Dutch Title Case

Dutch sentence-style titles: first word and proper nouns capitalised

Convert titles and headings to correct Dutch capitalisation, where only the first word and proper nouns take a capital and articles, prepositions, and common nouns stay lowercase. Handles the Dutch IJ digraph and a custom proper-noun list. Runs in your browser.

How does Dutch capitalise titles?

Dutch uses sentence-style capitalisation for titles: only the first word and any proper nouns get a capital letter. Articles like de and het, prepositions like van and op, conjunctions like en, and ordinary nouns all stay lowercase in the middle of a title, unlike English headline case.

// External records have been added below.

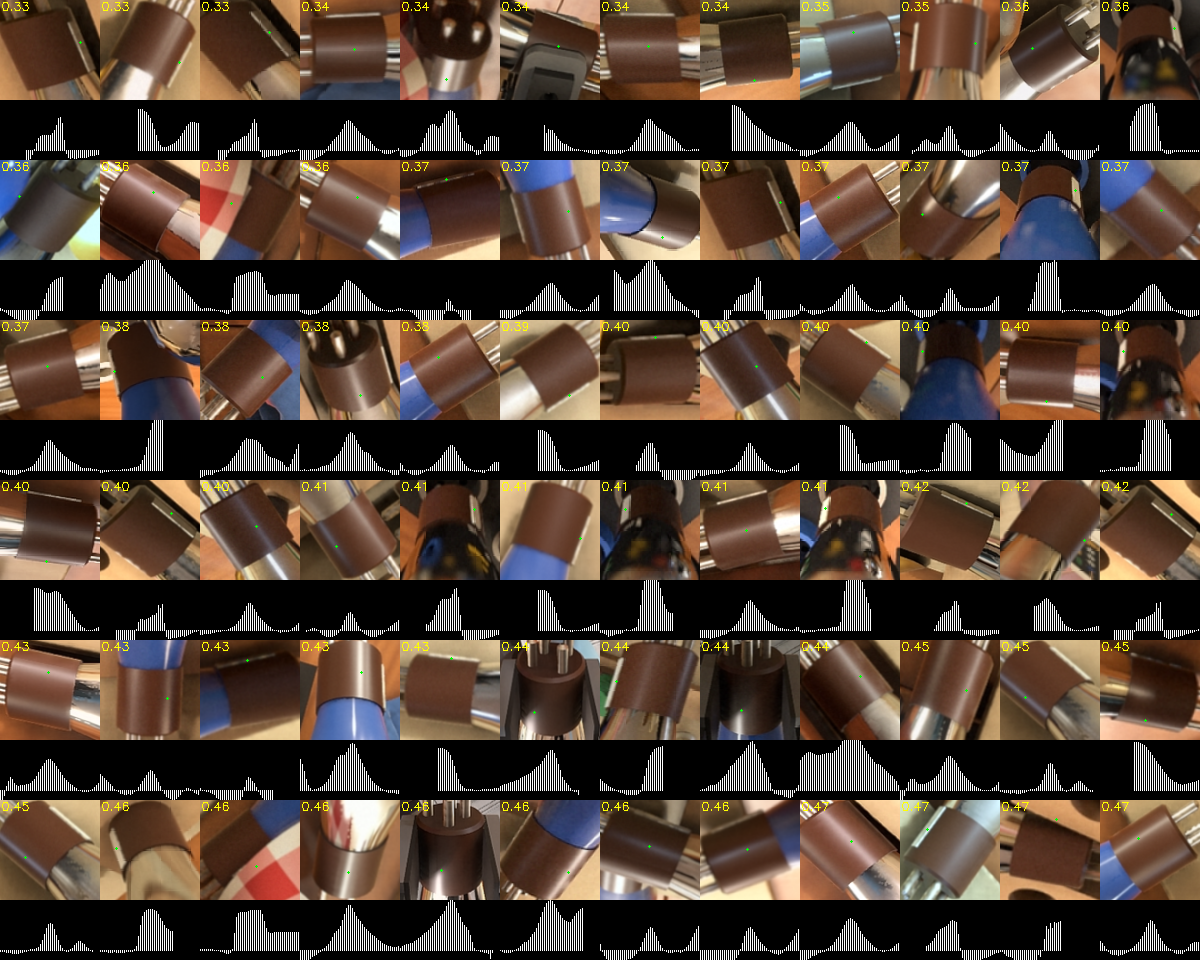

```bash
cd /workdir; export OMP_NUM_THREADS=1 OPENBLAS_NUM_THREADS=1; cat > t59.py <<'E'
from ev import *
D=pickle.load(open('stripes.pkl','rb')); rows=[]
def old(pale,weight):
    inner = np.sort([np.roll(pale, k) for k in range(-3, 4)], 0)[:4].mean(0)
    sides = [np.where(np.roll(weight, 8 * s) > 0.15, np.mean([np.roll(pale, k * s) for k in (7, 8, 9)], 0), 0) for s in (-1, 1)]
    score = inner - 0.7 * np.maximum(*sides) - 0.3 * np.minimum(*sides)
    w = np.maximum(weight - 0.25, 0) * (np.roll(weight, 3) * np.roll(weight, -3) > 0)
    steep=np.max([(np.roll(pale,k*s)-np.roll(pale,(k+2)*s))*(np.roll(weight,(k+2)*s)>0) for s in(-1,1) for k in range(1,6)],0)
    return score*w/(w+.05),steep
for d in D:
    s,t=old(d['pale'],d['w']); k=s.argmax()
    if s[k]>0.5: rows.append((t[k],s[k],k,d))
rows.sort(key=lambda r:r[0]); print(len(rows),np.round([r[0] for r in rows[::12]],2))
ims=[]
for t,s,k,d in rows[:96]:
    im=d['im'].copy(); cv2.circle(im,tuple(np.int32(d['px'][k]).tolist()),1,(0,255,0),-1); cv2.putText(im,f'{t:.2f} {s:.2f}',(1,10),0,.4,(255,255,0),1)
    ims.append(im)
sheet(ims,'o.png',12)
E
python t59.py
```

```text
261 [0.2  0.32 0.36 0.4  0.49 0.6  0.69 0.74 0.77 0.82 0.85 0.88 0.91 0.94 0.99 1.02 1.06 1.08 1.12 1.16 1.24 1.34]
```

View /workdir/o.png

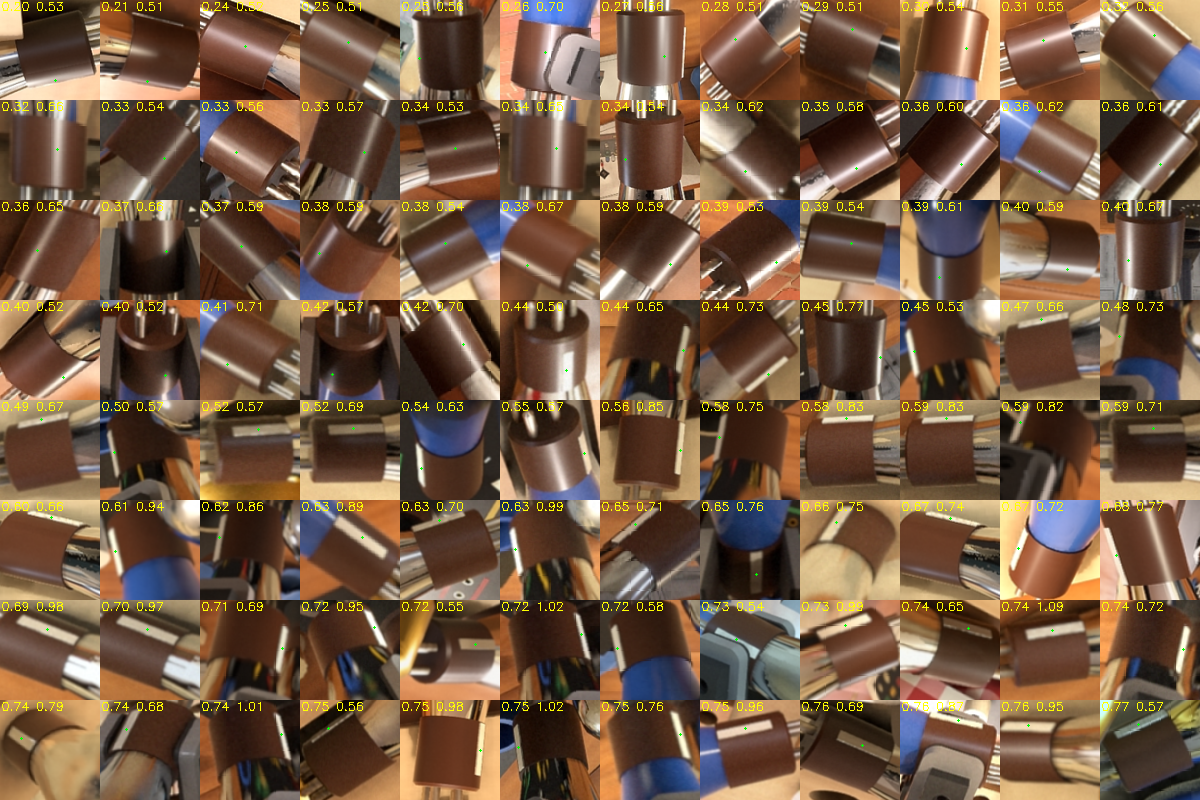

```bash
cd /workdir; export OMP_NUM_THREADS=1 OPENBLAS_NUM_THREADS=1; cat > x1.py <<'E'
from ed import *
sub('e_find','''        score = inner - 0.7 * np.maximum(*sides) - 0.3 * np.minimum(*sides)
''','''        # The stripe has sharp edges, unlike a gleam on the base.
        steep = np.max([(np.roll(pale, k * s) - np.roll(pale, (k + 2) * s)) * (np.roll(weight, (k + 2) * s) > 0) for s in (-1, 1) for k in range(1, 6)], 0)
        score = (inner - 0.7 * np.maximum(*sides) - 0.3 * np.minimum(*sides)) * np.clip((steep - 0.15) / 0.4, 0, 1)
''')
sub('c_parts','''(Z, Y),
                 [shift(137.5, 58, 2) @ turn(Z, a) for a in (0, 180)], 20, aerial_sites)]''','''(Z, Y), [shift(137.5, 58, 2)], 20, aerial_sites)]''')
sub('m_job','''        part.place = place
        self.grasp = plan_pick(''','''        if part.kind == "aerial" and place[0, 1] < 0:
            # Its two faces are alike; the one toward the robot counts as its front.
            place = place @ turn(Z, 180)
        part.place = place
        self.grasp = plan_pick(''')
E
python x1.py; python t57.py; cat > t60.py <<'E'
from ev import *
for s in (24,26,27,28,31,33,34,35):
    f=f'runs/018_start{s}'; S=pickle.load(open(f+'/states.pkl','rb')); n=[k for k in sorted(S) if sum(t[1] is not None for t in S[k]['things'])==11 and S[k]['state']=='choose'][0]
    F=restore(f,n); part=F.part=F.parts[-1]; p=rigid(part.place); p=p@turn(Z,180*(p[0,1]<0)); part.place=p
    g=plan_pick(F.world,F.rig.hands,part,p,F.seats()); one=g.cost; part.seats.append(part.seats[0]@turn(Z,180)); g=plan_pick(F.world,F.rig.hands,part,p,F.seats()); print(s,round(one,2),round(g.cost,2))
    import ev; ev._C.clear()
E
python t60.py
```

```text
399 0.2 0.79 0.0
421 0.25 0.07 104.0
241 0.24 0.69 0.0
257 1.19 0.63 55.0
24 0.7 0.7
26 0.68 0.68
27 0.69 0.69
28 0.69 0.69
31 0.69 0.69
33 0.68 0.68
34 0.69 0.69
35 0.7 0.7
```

This tool converts a Dutch title or heading to correct Dutch capitalisation. Dutch does not use English-style headline case where almost every word is capitalised. Instead it uses sentence case, and getting that right makes titles look native rather than translated.

How it works

The tool lowercases the title and then capitalises only two things: the first word, and any word identified as a proper noun. Everything else — articles, prepositions, conjunctions, and common nouns — stays lowercase:

de reis naar ijsland en terug  ->  De reis naar IJsland en terug

Notice two details in that example. The first word de is capitalised because it leads the title. And ijsland becomes IJsland: the Dutch digraph ij is one letter, so both characters capitalise together. Proper nouns are detected either from a custom list you provide or by preserving words you already typed with a capital.

Tips and example

Add place names, brand names, and people’s names to the proper-noun list so they survive the lowercasing, for example Amsterdam or Nederland. Keep the preserve-capitals option on if you have already capitalised names correctly in your draft. If you turn that option off, every mid-title word lowercases unless it is in your list, which is useful for cleaning up text that was wrongly title-cased in English style.